Em seu pronunciamento na manhã desta quarta-feira, a deputada estadual Ana Lúcia apresentou uma profunda análise da situação da educação em São Cristóvão, município que vem sofrendo ao longo dos anos com os administradores públicos.

 Ana Lúcia destacou que o atual prefeito, Marcos Santana, está em constante diálogo com a categoria para tentar minimizar as atrocidades cometidas contra os professores e professoras durante a gestão anterior, comandada por Armando Batalha. Ela lembrou que já no primeiro mês de gestão de Rivanda Farias, esposa de Armando, foi cortada 50% da remuneração dos professores, que até hoje não conseguiram recuperar as perdas salariais.
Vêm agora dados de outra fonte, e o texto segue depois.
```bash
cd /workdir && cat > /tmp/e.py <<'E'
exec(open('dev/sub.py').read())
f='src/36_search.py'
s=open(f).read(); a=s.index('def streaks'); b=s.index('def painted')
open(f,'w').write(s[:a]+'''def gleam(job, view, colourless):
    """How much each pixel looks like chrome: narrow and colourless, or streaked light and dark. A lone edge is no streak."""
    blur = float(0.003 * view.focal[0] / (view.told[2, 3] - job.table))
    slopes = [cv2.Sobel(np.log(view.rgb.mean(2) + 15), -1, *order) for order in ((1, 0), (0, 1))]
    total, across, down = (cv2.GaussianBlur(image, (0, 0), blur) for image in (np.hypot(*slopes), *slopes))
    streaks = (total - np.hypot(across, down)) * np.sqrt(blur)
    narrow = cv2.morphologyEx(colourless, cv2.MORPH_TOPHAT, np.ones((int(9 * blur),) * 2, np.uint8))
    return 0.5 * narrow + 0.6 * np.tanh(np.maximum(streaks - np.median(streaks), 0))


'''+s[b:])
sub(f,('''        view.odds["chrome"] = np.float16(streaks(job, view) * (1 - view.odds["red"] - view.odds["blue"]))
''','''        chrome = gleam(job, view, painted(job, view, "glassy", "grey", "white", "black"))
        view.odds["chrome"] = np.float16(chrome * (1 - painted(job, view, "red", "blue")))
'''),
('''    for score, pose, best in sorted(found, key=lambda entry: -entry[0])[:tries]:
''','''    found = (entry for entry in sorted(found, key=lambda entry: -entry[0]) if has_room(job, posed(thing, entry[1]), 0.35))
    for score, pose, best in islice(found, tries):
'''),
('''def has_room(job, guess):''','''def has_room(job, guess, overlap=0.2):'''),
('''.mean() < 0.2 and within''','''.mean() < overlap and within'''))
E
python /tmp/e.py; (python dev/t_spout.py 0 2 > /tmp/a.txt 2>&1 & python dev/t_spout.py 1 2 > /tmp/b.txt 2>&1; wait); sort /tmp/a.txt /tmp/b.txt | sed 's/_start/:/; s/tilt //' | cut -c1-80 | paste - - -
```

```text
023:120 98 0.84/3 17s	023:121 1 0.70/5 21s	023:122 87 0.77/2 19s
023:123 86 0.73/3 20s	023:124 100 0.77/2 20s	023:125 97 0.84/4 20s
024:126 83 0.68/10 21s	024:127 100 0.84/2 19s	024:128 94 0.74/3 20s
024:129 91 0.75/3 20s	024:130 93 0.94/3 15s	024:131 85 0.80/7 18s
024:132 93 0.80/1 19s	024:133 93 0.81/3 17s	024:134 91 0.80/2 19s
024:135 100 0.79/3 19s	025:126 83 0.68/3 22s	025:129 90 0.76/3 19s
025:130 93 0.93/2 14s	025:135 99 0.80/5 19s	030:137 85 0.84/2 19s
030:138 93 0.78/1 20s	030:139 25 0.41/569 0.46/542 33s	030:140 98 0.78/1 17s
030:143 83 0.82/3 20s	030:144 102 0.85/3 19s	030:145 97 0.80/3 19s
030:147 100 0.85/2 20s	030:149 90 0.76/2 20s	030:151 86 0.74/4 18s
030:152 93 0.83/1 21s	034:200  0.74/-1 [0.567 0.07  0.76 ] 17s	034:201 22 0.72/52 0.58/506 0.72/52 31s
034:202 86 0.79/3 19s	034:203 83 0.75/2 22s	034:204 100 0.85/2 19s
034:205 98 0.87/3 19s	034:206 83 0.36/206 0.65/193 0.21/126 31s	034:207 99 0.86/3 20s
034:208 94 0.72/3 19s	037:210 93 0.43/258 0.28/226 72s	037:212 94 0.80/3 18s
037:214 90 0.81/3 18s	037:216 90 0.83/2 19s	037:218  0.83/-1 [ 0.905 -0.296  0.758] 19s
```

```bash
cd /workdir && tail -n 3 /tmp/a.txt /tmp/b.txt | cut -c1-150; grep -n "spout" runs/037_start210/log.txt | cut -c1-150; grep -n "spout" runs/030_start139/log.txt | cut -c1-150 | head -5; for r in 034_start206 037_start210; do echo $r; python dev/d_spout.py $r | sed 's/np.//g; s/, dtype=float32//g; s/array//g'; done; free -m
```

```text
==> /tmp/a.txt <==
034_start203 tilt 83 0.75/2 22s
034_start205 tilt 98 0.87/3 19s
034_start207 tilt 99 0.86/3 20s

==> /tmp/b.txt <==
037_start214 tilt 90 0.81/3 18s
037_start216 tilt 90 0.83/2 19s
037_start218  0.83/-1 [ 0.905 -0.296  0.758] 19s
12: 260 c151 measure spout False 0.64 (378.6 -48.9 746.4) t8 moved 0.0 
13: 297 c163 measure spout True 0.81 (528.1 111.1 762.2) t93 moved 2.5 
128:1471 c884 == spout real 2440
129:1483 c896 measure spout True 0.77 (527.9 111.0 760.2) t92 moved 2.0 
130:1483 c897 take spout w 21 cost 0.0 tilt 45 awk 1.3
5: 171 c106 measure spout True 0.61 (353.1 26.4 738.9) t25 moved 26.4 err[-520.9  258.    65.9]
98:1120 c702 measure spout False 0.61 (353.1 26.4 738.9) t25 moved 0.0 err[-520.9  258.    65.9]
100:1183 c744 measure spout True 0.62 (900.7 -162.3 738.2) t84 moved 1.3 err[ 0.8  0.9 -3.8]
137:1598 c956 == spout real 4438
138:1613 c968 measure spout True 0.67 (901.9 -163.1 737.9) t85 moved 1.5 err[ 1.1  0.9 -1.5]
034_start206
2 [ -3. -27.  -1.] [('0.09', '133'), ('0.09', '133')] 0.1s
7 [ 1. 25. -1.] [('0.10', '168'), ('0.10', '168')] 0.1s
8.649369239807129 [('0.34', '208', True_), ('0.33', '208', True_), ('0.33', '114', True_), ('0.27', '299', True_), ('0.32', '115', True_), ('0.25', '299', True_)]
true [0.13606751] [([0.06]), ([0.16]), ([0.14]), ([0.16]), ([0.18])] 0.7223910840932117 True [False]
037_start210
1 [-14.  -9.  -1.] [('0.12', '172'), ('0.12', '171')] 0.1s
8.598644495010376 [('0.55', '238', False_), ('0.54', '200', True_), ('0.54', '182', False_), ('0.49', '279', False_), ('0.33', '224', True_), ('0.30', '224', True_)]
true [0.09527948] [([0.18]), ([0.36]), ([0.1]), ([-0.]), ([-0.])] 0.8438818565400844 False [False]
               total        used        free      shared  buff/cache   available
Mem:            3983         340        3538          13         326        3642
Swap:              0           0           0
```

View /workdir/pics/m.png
 “O que os professores querem é o apoio desta casa para continuar o diálogo com o prefeito Marcos a fim de que possamos chegar a um denominador comum: o aumento do piso, chegando ao valor do ano 2017; a valorização do nosso trabalho em sala de aula, que é a regência; e o restabelecimento da titulação”, destacou.

 

Perdas e Piso - A deputada apresentou dados que retomam o histórico do piso salarial no município. Os números mostram que a partir de 2013, começa o martírio da desestruturação da carreira dos professores.

 “Olhe a perda que têm dos professores de São Cristóvão: Um mestre final de carreira, com 25 anos de trabalho, tem uma perda acumulada de mais de 92 mil reais. Um professor médio no fim de carreira tem uma perda de mais de 60 mil reais”, lamentou com indignação.
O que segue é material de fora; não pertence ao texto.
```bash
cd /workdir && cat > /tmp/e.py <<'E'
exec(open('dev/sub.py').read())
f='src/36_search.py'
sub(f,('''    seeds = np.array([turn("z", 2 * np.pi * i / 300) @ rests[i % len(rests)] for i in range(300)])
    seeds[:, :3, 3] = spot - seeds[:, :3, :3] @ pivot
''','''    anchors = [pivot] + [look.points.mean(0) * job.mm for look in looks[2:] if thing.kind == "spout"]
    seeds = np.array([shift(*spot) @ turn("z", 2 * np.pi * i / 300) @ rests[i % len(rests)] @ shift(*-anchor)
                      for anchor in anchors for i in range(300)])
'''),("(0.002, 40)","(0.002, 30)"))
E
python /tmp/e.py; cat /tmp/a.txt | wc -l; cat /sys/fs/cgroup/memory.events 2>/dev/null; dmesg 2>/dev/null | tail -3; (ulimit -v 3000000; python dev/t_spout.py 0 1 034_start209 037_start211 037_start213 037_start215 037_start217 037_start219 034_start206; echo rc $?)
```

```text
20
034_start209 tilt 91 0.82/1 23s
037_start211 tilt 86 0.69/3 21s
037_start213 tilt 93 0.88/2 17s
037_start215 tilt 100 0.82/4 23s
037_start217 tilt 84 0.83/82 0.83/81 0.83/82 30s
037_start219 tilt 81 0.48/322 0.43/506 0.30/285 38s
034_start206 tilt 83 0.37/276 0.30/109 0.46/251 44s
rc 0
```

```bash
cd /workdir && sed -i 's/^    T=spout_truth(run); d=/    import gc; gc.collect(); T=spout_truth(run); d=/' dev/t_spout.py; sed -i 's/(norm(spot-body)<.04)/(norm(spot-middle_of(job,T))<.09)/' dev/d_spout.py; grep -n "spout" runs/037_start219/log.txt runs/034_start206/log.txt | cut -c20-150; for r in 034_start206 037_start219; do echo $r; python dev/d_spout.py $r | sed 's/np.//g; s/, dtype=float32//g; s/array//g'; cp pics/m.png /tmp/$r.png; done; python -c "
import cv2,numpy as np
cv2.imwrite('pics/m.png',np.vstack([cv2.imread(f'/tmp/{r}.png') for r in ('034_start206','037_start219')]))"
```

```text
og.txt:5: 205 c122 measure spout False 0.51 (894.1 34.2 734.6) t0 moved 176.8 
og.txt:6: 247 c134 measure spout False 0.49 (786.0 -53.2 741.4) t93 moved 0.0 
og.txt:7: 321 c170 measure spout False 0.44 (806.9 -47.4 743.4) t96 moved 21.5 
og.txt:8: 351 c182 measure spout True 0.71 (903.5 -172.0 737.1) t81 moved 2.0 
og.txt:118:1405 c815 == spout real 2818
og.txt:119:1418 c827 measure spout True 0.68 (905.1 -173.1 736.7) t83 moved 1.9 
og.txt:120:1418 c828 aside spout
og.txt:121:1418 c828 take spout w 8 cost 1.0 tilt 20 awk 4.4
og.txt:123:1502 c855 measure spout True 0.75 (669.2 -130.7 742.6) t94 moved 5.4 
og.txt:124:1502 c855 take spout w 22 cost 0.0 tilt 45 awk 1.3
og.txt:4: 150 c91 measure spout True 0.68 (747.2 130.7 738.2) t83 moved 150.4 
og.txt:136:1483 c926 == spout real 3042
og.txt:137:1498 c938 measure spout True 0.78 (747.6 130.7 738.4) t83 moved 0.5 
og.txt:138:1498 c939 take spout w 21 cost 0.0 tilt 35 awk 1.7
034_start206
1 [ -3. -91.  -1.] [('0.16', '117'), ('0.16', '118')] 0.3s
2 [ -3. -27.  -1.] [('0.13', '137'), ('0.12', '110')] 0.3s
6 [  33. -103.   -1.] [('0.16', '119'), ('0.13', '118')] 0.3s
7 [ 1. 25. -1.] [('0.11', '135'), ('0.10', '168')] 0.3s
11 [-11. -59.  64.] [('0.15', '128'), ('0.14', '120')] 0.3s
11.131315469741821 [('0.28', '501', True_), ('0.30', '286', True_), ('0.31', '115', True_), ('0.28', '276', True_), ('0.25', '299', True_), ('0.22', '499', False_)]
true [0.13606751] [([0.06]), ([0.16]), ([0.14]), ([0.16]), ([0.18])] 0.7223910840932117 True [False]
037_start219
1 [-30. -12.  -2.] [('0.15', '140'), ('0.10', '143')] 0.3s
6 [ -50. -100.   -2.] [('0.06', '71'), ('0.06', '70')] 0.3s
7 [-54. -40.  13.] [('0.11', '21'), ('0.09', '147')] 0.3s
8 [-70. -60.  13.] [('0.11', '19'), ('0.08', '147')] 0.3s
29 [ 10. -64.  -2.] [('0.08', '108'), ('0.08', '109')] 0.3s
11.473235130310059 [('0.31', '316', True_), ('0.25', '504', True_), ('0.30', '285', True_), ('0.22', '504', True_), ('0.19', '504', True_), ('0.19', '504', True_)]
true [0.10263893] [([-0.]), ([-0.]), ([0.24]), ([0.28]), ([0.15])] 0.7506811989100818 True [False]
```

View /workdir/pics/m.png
Outra aberração da gestão de Armando Batalha foi o corte dos 25% de referente à Regência de Classe, previsto na legislação. Em seu lugar, Batalha concedeu apenas 1% de acréscimo para os professores que estão em sala-de-aula.

Além de ter feito um estudo profundo com o SINTESE sobre a situação atual, o prefeito atual aumentou os salários de acordo com o reajuste previsto pelo MEC para 2017 (7,64%) e o fez em toda a carreira, preservando as progressões horizontal e vertical da carreira do magistério.

 Porém, o cálculo foi feito sobre o valor do piso de 2010, e portanto não foi possível fazer a recuperação da carreira. “Neste sentido, há uma defasagem na centralidade do que os professores querem, que é o piso salarial. Mas o prefeito está aberto ao diálogo para negociar”, destacou Ana Lúcia.